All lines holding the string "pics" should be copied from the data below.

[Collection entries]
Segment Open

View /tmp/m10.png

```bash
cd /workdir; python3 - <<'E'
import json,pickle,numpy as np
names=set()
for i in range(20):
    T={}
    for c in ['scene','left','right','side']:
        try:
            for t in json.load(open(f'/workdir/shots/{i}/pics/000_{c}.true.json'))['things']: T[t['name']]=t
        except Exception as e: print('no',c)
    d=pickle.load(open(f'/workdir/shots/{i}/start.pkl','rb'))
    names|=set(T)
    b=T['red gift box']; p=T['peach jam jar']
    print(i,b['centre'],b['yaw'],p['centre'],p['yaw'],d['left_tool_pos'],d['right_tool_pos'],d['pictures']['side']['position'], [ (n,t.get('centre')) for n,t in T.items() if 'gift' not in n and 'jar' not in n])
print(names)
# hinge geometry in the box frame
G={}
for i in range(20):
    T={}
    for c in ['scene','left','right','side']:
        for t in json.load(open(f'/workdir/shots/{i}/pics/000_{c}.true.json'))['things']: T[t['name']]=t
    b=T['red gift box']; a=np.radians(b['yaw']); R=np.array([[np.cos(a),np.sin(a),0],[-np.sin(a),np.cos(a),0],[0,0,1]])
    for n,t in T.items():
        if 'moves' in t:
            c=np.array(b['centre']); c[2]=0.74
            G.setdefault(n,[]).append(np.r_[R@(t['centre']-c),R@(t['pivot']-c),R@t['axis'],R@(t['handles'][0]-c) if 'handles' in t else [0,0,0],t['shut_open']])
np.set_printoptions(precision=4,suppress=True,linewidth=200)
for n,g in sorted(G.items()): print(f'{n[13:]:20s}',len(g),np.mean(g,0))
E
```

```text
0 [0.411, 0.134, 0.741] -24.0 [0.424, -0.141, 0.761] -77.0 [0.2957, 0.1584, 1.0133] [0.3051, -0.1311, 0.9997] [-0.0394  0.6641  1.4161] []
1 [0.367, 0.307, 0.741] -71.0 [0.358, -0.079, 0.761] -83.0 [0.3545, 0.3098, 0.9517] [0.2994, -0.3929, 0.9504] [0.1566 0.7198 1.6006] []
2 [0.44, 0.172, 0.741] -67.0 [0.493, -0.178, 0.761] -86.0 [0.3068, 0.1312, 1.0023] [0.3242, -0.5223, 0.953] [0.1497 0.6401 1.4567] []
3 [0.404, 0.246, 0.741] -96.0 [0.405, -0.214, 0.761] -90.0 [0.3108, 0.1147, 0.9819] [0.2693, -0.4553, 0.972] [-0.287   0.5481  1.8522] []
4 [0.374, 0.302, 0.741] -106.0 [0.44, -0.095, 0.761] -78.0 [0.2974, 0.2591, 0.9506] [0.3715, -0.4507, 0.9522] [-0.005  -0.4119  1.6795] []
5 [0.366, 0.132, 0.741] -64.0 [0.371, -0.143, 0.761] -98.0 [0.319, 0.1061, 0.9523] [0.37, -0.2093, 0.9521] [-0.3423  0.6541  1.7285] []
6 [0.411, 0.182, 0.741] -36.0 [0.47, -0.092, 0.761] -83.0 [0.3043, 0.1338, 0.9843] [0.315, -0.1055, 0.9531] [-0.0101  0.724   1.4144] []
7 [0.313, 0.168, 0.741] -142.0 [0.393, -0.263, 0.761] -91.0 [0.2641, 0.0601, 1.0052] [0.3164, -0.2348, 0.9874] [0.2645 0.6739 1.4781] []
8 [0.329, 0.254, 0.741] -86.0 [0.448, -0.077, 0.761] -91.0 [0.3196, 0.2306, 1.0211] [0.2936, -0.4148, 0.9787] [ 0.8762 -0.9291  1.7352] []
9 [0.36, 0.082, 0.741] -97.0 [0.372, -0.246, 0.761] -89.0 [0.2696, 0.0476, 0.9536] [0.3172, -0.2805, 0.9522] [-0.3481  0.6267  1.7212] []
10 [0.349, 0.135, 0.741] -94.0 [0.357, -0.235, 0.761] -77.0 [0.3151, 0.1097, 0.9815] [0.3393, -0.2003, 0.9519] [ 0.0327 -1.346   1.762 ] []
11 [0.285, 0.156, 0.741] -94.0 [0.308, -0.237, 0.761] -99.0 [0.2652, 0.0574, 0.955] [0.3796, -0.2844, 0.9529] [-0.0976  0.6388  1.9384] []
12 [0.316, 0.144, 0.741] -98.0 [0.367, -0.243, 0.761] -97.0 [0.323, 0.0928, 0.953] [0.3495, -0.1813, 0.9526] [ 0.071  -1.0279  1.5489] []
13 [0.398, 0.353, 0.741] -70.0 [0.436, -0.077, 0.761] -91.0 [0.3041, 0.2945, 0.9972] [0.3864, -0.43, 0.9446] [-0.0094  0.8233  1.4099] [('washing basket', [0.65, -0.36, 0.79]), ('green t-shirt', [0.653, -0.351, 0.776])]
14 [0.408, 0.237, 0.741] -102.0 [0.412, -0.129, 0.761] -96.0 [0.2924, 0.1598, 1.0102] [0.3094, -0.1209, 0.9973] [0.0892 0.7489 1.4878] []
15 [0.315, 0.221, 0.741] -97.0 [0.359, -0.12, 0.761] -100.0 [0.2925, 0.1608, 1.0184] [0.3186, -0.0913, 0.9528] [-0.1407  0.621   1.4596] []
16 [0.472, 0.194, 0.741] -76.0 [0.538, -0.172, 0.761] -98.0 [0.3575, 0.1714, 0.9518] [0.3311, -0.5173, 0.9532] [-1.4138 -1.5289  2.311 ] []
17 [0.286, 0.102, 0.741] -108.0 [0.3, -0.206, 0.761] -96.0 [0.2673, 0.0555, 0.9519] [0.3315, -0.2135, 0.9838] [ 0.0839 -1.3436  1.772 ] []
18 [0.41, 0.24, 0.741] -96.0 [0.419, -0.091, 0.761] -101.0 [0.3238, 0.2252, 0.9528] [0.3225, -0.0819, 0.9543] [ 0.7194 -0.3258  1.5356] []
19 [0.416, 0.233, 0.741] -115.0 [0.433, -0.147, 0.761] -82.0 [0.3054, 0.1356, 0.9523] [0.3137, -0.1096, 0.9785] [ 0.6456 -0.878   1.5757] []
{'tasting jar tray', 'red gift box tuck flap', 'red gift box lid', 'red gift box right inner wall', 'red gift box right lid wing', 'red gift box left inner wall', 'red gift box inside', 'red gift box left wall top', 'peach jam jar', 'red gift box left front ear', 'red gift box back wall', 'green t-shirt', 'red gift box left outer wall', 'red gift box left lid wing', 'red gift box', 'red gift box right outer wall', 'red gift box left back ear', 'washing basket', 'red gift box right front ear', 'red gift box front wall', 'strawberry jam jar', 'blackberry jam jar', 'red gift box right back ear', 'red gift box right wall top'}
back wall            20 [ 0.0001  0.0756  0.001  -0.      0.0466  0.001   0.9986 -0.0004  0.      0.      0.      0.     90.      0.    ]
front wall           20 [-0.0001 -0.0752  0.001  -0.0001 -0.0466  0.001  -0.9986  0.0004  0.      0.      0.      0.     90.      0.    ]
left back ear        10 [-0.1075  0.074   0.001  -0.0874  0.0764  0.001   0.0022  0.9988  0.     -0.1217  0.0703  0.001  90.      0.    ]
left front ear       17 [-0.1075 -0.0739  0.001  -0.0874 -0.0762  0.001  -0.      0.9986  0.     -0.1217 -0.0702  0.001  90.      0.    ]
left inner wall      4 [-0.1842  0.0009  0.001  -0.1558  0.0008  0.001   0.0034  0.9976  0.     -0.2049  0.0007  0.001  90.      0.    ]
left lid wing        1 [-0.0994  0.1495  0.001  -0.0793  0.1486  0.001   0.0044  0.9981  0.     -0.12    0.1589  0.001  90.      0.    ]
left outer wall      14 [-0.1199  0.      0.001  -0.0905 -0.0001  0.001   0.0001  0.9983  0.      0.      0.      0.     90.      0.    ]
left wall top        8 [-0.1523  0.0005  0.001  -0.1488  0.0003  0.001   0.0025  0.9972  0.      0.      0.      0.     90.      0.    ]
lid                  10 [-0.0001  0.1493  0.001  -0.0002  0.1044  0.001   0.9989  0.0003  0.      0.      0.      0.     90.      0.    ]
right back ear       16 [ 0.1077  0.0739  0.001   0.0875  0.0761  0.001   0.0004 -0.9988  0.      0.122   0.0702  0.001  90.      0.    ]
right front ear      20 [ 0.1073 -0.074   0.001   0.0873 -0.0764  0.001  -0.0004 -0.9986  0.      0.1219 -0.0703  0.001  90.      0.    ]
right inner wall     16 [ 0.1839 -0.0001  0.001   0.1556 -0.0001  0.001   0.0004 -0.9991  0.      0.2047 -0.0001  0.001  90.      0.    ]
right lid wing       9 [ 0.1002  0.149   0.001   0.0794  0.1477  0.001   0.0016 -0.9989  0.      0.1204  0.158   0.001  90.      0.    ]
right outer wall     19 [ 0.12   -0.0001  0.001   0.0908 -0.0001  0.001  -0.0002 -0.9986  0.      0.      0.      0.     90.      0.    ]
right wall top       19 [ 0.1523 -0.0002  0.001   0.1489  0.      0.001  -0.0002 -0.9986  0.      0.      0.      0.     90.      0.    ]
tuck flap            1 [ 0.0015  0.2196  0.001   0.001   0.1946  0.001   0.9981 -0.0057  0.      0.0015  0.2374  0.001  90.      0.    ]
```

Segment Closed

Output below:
            for t in json.load(open(f'/workdir/shots/{i}/pics/000_{c}.true.json'))['things']: T[t['name']]=t
        for t in json.load(open(f'/workdir/shots/{i}/pics/000_{c}.true.json'))['things']: T[t['name']]=t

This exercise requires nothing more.